The Anternet: a series of ant tubes

Monday, 03 September, 2012

The Anternet: a series of ant tubes

Scientists at Stanford University have discovered that the TCP internet protocol, created in the 1970s, closely mirrors the food-foraging behaviours of a species of ant - behaviours that have existed for millions of years.

Specifically, the researchers found that the way TCP determines how much bandwidth is available for transfer of data is very similar to the way a particular type of harvester ant determines how many foragers to send on a foraging expedition.

The Stanford scientists have cheekily dubbed the phenomena the “anternet”.
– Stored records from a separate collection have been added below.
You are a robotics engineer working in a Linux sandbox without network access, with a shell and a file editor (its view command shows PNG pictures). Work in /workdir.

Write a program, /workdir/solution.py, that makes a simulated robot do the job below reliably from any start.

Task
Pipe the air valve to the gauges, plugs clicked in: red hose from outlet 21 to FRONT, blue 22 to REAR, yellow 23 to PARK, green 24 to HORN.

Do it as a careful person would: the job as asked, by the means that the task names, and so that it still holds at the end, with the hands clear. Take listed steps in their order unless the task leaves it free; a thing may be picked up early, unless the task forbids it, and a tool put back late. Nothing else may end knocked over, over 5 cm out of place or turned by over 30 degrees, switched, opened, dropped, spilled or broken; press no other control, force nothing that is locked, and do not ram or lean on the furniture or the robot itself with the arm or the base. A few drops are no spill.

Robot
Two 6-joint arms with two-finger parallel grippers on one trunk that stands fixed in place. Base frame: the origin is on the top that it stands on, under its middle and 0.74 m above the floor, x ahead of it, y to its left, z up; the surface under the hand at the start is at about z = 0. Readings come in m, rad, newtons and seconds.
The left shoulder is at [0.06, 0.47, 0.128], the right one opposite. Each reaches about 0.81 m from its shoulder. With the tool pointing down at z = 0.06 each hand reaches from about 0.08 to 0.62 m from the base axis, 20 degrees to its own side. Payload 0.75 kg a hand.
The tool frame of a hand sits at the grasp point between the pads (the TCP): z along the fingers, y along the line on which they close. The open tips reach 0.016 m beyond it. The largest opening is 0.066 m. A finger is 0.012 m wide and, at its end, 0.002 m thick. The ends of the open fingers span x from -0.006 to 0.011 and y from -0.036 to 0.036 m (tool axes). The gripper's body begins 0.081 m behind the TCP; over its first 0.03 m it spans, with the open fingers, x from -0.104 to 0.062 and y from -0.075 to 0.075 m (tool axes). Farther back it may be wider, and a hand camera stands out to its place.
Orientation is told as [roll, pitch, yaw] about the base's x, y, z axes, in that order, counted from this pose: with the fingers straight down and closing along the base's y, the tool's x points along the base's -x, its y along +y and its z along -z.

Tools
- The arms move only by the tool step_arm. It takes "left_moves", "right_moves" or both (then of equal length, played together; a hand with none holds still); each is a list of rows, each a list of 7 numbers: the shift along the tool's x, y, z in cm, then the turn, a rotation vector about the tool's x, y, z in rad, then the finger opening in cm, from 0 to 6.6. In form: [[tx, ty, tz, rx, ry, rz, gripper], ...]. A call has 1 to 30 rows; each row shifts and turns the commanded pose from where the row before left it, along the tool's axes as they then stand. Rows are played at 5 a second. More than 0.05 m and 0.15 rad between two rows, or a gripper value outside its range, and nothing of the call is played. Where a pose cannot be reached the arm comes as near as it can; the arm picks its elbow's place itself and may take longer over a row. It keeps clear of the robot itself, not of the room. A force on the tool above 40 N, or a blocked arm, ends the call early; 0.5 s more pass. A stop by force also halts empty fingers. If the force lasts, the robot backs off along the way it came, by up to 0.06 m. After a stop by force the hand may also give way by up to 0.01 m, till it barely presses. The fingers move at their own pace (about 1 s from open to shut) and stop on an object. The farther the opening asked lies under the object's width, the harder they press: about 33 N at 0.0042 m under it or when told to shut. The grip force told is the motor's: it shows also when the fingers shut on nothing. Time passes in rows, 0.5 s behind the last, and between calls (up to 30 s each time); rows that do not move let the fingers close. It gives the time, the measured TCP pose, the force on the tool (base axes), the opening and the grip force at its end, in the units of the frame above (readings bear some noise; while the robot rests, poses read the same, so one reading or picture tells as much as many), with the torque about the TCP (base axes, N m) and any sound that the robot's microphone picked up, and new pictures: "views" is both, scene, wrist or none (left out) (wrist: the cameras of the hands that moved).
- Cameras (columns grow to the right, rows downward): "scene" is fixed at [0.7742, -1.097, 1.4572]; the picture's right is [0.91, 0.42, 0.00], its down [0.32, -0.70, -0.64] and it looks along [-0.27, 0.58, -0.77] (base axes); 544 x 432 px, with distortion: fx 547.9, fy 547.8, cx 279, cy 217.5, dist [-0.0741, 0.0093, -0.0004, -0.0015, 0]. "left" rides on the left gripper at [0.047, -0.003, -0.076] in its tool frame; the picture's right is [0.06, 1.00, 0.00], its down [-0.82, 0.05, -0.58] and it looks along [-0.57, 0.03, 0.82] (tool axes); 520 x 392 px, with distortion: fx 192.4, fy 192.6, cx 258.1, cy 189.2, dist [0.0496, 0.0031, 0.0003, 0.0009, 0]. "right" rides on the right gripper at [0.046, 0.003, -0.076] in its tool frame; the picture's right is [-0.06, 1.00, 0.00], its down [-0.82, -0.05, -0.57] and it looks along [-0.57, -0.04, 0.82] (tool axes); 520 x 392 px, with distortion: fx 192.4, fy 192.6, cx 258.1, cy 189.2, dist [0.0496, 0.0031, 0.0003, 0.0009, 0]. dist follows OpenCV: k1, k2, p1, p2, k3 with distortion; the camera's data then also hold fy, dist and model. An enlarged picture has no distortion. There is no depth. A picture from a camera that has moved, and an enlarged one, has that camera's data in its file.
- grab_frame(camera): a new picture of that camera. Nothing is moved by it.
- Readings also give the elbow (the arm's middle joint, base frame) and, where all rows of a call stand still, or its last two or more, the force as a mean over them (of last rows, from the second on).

Deborah Gordon, a biology professor at Stanford and an ant observer of 20 years, noticed a pattern in the way that a particular species of ant - Pogonomyrmex barbatus - decided when to send out foragers to get more food for the colony.

When consulted on the ant observations, her colleague Balaji Prabhakar, a Stanford computer science professor, soon realised that the behaviour bore remarkable resemblance to the TCP internet protocol.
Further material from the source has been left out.